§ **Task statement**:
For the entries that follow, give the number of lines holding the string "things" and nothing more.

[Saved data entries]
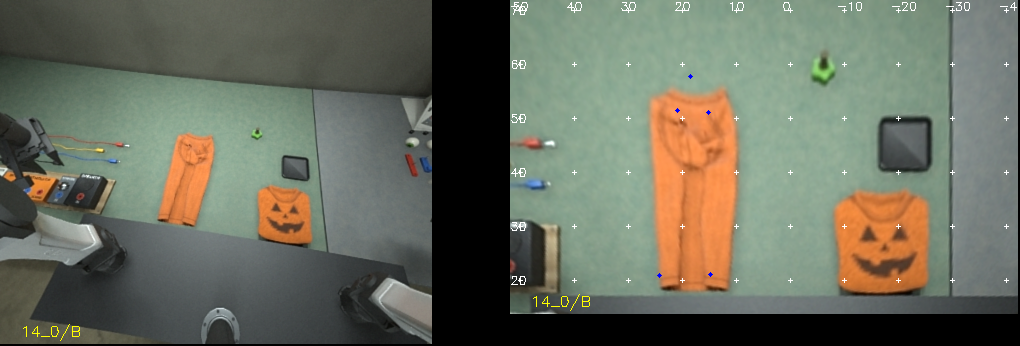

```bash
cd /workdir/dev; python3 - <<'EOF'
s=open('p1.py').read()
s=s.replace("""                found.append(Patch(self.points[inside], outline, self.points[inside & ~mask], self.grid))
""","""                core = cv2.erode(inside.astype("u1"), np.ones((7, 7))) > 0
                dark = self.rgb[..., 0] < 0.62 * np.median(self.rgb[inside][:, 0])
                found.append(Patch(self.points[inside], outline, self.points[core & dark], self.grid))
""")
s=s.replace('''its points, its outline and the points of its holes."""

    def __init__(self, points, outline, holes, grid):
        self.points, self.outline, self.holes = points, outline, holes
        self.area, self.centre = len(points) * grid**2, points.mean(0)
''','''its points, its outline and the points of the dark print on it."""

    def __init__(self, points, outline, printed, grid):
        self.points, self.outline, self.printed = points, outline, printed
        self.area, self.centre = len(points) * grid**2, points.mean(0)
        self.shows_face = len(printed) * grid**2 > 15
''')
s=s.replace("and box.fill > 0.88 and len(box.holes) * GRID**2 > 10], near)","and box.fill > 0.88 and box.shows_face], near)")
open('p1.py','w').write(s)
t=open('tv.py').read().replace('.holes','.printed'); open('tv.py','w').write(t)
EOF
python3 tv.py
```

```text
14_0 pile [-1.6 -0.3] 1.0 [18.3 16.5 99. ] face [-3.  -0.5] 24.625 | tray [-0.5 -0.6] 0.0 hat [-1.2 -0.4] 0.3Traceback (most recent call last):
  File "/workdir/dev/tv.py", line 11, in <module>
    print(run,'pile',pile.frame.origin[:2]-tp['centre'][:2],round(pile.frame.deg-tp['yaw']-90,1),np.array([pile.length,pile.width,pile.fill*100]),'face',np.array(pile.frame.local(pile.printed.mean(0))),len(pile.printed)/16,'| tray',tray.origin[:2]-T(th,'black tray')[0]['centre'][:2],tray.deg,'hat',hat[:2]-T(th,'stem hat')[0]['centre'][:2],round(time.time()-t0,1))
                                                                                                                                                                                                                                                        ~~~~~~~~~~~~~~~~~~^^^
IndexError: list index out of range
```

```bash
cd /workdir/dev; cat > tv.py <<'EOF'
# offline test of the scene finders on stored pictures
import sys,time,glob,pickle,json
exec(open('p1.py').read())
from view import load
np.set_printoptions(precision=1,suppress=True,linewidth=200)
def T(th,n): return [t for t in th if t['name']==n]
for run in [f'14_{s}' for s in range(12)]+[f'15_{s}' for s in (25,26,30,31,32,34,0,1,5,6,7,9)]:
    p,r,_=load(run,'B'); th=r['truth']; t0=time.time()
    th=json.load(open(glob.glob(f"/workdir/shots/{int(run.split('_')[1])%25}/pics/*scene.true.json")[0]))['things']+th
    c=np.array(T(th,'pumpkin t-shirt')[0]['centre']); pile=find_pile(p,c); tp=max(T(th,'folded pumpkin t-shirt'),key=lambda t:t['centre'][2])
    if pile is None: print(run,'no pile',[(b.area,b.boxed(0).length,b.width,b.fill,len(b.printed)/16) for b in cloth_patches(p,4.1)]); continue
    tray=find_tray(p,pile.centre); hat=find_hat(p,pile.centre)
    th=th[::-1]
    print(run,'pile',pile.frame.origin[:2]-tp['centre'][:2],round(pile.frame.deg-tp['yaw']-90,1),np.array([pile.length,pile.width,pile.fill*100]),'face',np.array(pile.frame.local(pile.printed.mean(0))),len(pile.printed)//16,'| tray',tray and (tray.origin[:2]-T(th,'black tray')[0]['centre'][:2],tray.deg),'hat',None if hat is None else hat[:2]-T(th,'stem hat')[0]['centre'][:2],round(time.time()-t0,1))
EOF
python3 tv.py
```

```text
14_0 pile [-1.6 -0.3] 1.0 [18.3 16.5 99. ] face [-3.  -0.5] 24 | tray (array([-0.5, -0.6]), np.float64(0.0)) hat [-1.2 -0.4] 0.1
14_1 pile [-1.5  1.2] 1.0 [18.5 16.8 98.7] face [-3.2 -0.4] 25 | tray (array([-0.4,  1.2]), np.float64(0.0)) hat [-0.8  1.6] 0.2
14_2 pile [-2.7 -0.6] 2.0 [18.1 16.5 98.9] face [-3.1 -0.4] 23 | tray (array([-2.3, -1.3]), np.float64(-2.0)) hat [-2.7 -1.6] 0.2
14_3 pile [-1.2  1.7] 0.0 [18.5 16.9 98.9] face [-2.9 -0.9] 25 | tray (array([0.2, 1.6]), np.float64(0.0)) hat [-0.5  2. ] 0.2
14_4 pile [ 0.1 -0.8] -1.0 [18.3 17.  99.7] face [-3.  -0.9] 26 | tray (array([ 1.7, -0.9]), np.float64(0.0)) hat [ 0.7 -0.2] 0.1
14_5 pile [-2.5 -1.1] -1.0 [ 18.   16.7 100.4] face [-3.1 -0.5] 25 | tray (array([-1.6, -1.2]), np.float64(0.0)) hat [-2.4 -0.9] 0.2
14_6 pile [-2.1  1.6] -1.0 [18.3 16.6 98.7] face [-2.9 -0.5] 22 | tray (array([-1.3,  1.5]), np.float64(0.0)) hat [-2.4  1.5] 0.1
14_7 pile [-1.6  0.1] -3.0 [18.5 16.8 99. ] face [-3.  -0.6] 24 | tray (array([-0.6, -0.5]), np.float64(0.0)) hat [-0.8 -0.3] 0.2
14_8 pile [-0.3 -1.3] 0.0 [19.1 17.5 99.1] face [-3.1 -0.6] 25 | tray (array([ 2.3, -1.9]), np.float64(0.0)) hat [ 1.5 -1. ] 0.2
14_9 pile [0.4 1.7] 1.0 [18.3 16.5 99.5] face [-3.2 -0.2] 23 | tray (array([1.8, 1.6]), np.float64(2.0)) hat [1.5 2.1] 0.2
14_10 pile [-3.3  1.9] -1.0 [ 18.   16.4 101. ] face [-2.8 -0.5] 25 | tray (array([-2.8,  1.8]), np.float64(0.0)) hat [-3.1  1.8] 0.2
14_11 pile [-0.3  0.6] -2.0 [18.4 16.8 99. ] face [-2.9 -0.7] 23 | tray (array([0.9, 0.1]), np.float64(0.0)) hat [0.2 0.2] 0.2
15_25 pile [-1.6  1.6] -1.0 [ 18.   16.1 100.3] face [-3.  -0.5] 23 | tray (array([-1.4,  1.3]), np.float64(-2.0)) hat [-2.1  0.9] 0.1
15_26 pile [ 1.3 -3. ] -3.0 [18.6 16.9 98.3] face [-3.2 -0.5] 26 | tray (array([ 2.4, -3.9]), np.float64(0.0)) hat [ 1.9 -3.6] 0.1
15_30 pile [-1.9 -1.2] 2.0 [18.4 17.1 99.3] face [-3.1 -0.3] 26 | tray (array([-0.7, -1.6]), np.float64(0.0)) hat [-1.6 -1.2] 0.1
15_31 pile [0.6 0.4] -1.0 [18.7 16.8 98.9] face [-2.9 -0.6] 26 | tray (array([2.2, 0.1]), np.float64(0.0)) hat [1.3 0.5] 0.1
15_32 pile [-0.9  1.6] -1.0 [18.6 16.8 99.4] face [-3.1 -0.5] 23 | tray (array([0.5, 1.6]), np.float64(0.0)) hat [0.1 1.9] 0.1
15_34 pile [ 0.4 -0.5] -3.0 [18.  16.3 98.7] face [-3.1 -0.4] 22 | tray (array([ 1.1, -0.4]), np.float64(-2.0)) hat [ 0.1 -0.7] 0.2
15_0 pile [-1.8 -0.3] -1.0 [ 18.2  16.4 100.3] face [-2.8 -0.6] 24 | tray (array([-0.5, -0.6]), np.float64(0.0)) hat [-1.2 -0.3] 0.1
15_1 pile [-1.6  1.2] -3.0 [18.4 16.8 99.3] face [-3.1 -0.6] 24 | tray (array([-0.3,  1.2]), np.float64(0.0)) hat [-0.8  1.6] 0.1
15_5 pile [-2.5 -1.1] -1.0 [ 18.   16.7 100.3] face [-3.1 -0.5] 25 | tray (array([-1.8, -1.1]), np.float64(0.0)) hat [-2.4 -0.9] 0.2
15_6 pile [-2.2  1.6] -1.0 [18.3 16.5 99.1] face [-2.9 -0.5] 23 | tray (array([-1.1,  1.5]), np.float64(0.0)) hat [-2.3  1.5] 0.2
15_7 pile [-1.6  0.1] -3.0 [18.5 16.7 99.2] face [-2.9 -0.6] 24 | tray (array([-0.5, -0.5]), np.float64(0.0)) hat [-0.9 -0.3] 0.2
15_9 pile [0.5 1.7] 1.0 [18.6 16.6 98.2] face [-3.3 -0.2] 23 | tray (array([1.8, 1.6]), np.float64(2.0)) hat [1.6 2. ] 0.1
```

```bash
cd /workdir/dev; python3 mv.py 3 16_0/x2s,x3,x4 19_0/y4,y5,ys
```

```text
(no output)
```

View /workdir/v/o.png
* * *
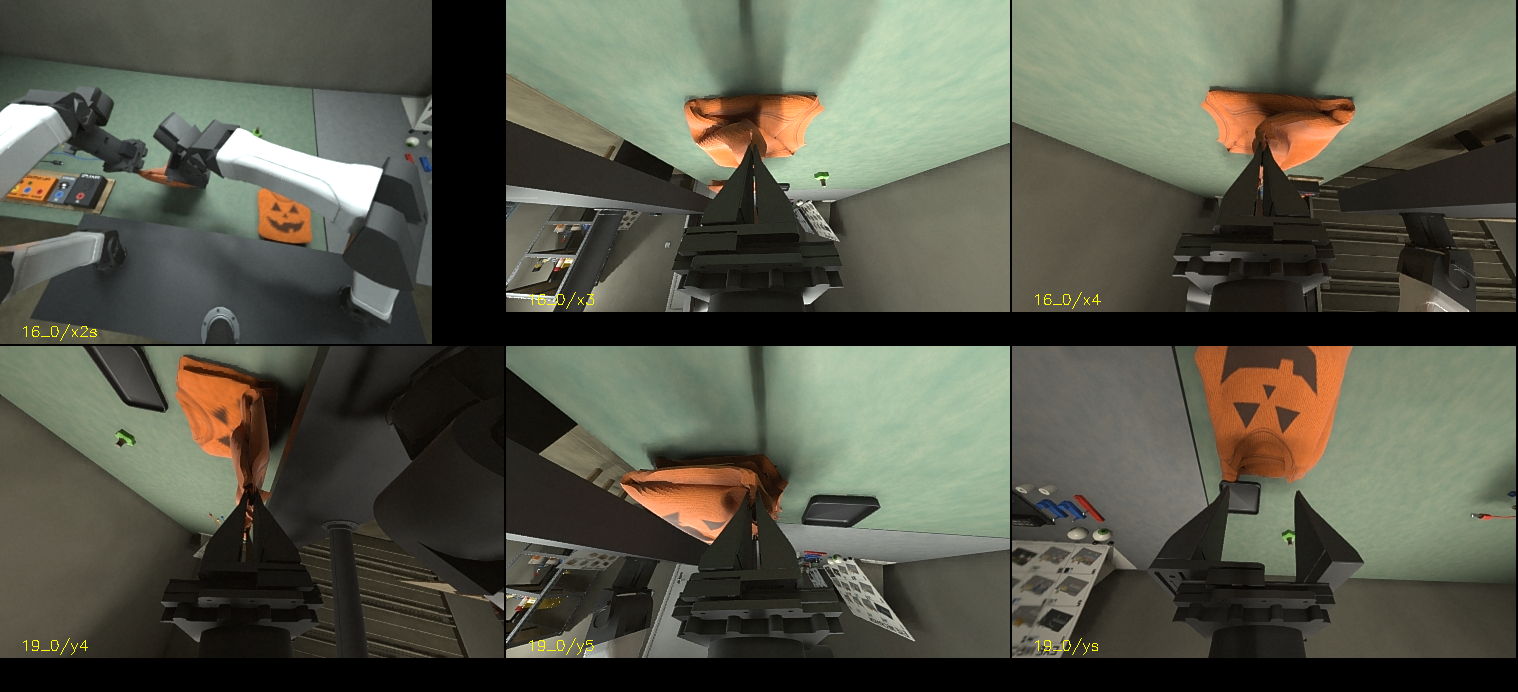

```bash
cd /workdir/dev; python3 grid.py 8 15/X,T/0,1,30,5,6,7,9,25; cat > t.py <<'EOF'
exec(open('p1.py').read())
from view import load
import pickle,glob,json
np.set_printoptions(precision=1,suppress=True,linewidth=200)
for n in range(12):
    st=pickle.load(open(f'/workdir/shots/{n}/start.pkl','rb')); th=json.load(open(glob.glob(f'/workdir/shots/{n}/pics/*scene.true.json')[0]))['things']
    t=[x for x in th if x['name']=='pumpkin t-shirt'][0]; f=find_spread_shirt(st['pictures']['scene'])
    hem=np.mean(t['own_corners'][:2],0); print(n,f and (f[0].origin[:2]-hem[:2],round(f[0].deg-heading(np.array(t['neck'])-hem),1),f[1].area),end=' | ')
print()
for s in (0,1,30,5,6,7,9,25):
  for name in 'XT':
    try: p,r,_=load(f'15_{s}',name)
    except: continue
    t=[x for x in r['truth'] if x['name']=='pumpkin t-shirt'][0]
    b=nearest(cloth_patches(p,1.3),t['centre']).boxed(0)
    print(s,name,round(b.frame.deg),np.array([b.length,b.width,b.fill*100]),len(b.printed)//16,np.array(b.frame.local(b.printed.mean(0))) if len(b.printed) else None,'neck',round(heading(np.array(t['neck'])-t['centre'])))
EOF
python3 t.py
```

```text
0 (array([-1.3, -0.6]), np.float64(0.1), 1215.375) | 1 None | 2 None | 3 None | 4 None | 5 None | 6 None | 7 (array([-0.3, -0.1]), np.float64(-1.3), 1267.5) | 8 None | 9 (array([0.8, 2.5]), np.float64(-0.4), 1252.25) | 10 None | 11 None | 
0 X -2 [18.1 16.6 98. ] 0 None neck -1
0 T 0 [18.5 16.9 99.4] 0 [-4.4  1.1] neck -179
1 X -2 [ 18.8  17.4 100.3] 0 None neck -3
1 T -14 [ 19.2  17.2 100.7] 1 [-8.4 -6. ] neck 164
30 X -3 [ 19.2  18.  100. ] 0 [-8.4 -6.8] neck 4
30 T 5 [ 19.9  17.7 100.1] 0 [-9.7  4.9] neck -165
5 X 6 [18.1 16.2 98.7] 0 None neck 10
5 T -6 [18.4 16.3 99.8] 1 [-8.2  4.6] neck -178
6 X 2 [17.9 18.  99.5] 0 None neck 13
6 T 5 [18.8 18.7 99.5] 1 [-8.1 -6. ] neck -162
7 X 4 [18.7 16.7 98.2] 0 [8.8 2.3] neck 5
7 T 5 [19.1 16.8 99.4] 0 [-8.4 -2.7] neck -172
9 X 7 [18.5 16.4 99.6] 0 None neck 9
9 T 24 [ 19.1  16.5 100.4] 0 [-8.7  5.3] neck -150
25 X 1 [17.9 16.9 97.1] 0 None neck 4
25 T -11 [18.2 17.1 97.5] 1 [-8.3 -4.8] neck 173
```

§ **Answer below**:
2